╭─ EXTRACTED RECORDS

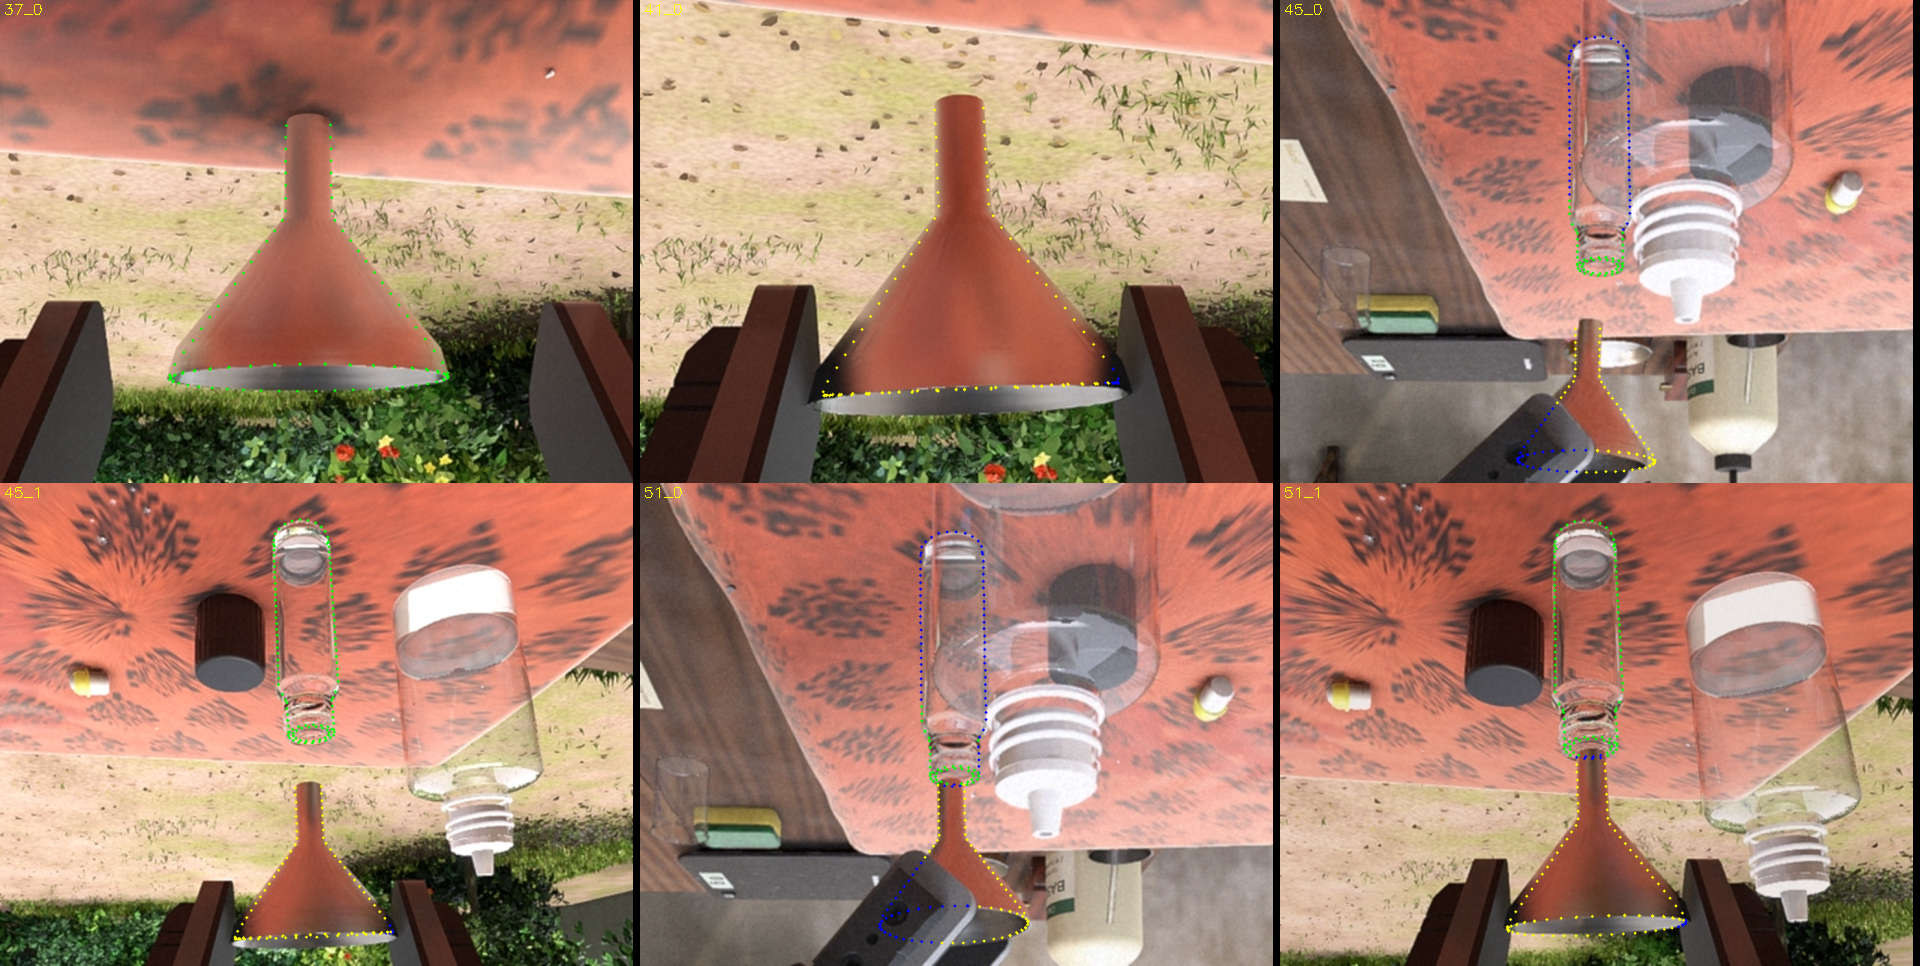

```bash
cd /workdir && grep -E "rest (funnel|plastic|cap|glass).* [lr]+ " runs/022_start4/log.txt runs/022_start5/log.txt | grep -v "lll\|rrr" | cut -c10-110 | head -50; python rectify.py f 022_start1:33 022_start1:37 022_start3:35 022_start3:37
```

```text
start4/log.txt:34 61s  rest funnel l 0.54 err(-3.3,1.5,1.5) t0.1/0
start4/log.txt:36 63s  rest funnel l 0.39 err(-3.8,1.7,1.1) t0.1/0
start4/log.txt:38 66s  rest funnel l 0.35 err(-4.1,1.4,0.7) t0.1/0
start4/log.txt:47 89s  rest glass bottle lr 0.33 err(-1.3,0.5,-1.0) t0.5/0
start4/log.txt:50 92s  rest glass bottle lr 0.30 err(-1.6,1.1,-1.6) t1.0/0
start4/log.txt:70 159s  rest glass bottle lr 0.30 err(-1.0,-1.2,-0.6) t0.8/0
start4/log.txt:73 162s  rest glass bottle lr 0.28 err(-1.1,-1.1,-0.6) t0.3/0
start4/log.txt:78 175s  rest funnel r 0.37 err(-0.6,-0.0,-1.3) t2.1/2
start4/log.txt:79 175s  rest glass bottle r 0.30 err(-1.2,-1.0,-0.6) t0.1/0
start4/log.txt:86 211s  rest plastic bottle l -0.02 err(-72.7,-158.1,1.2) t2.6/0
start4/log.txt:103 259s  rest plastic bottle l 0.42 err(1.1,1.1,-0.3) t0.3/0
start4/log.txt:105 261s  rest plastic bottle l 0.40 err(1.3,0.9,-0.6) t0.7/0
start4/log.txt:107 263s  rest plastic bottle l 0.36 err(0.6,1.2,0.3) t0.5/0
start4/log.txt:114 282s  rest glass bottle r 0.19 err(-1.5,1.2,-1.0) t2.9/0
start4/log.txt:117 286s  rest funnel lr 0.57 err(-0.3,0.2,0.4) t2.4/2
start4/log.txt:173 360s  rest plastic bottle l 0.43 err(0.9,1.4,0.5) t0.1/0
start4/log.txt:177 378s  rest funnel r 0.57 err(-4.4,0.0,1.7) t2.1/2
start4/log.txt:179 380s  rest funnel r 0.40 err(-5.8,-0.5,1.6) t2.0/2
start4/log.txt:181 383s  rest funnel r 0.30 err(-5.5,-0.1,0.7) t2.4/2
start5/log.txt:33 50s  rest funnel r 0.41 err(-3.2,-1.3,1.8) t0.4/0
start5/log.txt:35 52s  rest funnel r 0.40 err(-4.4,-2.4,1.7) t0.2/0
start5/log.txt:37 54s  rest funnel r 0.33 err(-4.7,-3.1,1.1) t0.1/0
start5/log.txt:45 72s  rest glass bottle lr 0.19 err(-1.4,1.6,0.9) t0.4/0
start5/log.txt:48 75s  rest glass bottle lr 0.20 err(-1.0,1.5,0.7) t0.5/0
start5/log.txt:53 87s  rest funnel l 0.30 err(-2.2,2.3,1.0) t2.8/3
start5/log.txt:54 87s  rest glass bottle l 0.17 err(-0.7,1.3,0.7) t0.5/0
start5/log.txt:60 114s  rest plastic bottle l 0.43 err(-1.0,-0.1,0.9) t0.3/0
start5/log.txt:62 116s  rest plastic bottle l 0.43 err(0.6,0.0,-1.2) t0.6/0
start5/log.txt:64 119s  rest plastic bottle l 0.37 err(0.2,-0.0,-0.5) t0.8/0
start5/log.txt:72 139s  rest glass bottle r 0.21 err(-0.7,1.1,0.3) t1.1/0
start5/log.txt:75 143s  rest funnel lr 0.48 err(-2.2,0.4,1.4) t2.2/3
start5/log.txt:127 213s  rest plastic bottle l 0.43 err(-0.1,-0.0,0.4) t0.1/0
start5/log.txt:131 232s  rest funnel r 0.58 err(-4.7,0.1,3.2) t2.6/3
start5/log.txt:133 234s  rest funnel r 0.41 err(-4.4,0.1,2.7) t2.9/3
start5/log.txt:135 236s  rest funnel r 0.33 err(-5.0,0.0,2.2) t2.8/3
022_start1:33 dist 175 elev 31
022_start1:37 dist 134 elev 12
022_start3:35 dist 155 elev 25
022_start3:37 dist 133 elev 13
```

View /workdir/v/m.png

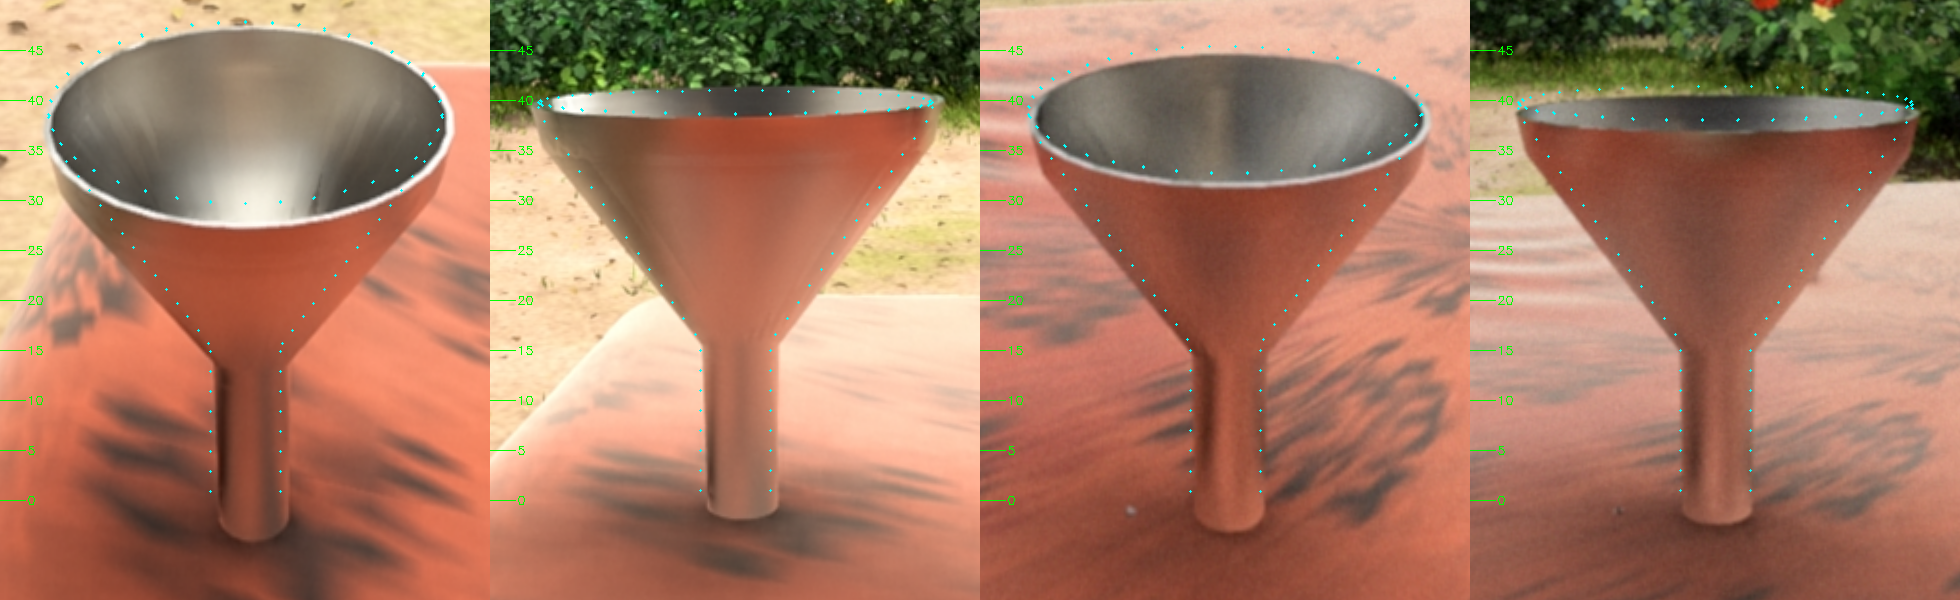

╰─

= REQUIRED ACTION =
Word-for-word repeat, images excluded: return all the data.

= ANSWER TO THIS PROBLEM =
```bash
cd /workdir && grep -E "rest (funnel|plastic|cap|glass).* [lr]+ " runs/022_start4/log.txt runs/022_start5/log.txt | grep -v "lll\|rrr" | cut -c10-110 | head -50; python rectify.py f 022_start1:33 022_start1:37 022_start3:35 022_start3:37
```

```text
start4/log.txt:34 61s  rest funnel l 0.54 err(-3.3,1.5,1.5) t0.1/0
start4/log.txt:36 63s  rest funnel l 0.39 err(-3.8,1.7,1.1) t0.1/0
start4/log.txt:38 66s  rest funnel l 0.35 err(-4.1,1.4,0.7) t0.1/0
start4/log.txt:47 89s  rest glass bottle lr 0.33 err(-1.3,0.5,-1.0) t0.5/0
start4/log.txt:50 92s  rest glass bottle lr 0.30 err(-1.6,1.1,-1.6) t1.0/0
start4/log.txt:70 159s  rest glass bottle lr 0.30 err(-1.0,-1.2,-0.6) t0.8/0
start4/log.txt:73 162s  rest glass bottle lr 0.28 err(-1.1,-1.1,-0.6) t0.3/0
start4/log.txt:78 175s  rest funnel r 0.37 err(-0.6,-0.0,-1.3) t2.1/2
start4/log.txt:79 175s  rest glass bottle r 0.30 err(-1.2,-1.0,-0.6) t0.1/0
start4/log.txt:86 211s  rest plastic bottle l -0.02 err(-72.7,-158.1,1.2) t2.6/0
start4/log.txt:103 259s  rest plastic bottle l 0.42 err(1.1,1.1,-0.3) t0.3/0
start4/log.txt:105 261s  rest plastic bottle l 0.40 err(1.3,0.9,-0.6) t0.7/0
start4/log.txt:107 263s  rest plastic bottle l 0.36 err(0.6,1.2,0.3) t0.5/0
start4/log.txt:114 282s  rest glass bottle r 0.19 err(-1.5,1.2,-1.0) t2.9/0
start4/log.txt:117 286s  rest funnel lr 0.57 err(-0.3,0.2,0.4) t2.4/2
start4/log.txt:173 360s  rest plastic bottle l 0.43 err(0.9,1.4,0.5) t0.1/0
start4/log.txt:177 378s  rest funnel r 0.57 err(-4.4,0.0,1.7) t2.1/2
start4/log.txt:179 380s  rest funnel r 0.40 err(-5.8,-0.5,1.6) t2.0/2
start4/log.txt:181 383s  rest funnel r 0.30 err(-5.5,-0.1,0.7) t2.4/2
start5/log.txt:33 50s  rest funnel r 0.41 err(-3.2,-1.3,1.8) t0.4/0
start5/log.txt:35 52s  rest funnel r 0.40 err(-4.4,-2.4,1.7) t0.2/0
start5/log.txt:37 54s  rest funnel r 0.33 err(-4.7,-3.1,1.1) t0.1/0
start5/log.txt:45 72s  rest glass bottle lr 0.19 err(-1.4,1.6,0.9) t0.4/0
start5/log.txt:48 75s  rest glass bottle lr 0.20 err(-1.0,1.5,0.7) t0.5/0
start5/log.txt:53 87s  rest funnel l 0.30 err(-2.2,2.3,1.0) t2.8/3
start5/log.txt:54 87s  rest glass bottle l 0.17 err(-0.7,1.3,0.7) t0.5/0
start5/log.txt:60 114s  rest plastic bottle l 0.43 err(-1.0,-0.1,0.9) t0.3/0
start5/log.txt:62 116s  rest plastic bottle l 0.43 err(0.6,0.0,-1.2) t0.6/0
start5/log.txt:64 119s  rest plastic bottle l 0.37 err(0.2,-0.0,-0.5) t0.8/0
start5/log.txt:72 139s  rest glass bottle r 0.21 err(-0.7,1.1,0.3) t1.1/0
start5/log.txt:75 143s  rest funnel lr 0.48 err(-2.2,0.4,1.4) t2.2/3
start5/log.txt:127 213s  rest plastic bottle l 0.43 err(-0.1,-0.0,0.4) t0.1/0
start5/log.txt:131 232s  rest funnel r 0.58 err(-4.7,0.1,3.2) t2.6/3
start5/log.txt:133 234s  rest funnel r 0.41 err(-4.4,0.1,2.7) t2.9/3
start5/log.txt:135 236s  rest funnel r 0.33 err(-5.0,0.0,2.2) t2.8/3
022_start1:33 dist 175 elev 31
022_start1:37 dist 134 elev 12
022_start3:35 dist 155 elev 25
022_start3:37 dist 133 elev 13
```

View /workdir/v/m.png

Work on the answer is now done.